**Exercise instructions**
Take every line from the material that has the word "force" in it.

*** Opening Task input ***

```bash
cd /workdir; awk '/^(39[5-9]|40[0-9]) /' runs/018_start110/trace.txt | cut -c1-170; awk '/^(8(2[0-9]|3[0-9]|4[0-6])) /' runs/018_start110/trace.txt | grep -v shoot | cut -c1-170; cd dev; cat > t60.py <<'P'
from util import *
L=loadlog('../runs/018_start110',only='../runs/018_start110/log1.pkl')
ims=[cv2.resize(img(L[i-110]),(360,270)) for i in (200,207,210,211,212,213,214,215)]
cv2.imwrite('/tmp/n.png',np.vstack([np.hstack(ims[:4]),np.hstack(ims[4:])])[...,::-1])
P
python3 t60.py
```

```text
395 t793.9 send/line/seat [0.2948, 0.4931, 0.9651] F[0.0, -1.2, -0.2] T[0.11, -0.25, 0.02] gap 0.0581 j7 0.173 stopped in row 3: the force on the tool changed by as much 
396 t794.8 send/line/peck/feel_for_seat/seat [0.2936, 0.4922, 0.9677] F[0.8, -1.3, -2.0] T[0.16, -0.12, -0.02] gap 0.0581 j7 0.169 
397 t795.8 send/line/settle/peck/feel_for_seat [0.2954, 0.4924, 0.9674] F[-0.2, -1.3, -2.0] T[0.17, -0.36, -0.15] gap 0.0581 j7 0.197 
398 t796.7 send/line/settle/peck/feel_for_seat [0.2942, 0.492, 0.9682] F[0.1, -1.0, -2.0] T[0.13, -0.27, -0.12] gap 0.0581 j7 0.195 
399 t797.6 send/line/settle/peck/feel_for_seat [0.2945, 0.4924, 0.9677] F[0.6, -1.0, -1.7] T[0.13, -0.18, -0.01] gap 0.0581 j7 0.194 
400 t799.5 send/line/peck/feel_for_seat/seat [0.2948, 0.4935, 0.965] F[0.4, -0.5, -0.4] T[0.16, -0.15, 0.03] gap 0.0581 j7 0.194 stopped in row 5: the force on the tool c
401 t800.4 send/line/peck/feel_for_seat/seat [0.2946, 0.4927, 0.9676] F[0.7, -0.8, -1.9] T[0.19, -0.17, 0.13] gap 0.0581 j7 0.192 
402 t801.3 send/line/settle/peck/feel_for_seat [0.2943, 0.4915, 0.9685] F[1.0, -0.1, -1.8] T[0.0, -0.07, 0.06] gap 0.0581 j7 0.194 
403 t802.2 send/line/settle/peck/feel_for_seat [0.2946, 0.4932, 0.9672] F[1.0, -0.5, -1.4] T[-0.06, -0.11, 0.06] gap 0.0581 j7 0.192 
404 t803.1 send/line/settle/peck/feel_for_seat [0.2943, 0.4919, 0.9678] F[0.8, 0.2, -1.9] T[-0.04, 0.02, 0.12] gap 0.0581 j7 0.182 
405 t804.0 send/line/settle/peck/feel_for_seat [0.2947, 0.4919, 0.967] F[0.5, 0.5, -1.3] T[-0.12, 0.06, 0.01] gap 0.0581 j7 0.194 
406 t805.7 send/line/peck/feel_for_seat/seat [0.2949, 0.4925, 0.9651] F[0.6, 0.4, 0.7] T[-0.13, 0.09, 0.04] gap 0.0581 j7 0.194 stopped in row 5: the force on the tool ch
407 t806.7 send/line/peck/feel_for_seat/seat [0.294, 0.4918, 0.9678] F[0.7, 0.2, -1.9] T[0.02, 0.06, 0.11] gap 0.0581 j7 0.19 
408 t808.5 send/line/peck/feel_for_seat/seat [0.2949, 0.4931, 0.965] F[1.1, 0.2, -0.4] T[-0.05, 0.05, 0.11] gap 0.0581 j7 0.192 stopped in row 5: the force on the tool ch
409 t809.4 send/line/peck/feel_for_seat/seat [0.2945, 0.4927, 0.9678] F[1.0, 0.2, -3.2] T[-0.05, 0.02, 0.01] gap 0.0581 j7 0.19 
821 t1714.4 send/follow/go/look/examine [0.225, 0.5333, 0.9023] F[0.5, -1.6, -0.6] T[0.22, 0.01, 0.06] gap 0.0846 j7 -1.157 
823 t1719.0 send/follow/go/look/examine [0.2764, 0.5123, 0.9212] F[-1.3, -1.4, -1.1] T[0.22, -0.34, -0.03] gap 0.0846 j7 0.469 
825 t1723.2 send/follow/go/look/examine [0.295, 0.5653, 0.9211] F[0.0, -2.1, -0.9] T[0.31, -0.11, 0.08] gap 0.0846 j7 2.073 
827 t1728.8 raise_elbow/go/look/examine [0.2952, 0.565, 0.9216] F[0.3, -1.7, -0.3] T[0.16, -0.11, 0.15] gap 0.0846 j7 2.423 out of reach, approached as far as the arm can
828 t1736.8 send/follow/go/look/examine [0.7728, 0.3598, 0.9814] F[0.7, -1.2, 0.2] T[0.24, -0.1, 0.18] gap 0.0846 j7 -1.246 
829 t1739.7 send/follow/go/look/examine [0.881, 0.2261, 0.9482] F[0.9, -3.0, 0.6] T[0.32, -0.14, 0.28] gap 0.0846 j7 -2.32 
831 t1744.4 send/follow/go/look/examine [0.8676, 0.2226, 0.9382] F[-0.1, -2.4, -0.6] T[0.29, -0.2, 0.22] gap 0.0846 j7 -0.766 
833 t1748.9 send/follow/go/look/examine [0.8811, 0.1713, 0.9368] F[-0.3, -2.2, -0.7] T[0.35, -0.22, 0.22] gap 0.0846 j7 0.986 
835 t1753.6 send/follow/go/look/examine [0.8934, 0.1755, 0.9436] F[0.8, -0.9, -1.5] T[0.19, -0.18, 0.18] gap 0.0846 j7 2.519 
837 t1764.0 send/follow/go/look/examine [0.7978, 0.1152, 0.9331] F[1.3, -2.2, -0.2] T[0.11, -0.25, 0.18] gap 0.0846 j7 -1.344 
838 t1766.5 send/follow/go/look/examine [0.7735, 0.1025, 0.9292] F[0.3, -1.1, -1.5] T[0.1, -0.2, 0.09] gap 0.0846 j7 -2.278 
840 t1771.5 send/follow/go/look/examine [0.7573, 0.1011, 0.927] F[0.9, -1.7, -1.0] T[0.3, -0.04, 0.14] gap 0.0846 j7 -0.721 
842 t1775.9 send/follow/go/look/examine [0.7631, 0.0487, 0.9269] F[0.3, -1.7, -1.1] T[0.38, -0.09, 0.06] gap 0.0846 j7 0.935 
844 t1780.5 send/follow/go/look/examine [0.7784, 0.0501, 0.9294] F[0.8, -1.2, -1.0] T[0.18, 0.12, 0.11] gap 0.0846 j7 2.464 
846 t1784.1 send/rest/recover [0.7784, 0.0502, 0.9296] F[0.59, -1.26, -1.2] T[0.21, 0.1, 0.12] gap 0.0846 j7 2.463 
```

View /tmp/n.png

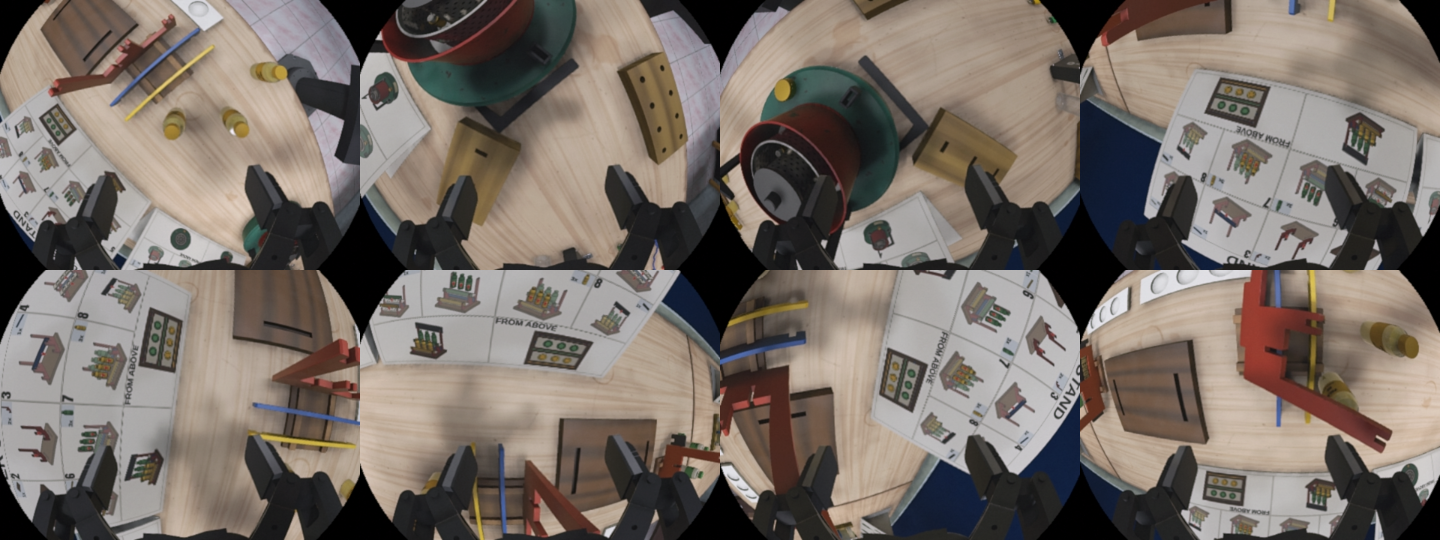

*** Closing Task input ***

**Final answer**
395 t793.9 send/line/seat [0.2948, 0.4931, 0.9651] F[0.0, -1.2, -0.2] T[0.11, -0.25, 0.02] gap 0.0581 j7 0.173 stopped in row 3: the force on the tool changed by as much 
400 t799.5 send/line/peck/feel_for_seat/seat [0.2948, 0.4935, 0.965] F[0.4, -0.5, -0.4] T[0.16, -0.15, 0.03] gap 0.0581 j7 0.194 stopped in row 5: the force on the tool c
406 t805.7 send/line/peck/feel_for_seat/seat [0.2949, 0.4925, 0.9651] F[0.6, 0.4, 0.7] T[-0.13, 0.09, 0.04] gap 0.0581 j7 0.194 stopped in row 5: the force on the tool ch
408 t808.5 send/line/peck/feel_for_seat/seat [0.2949, 0.4931, 0.965] F[1.1, 0.2, -0.4] T[-0.05, 0.05, 0.11] gap 0.0581 j7 0.192 stopped in row 5: the force on the tool ch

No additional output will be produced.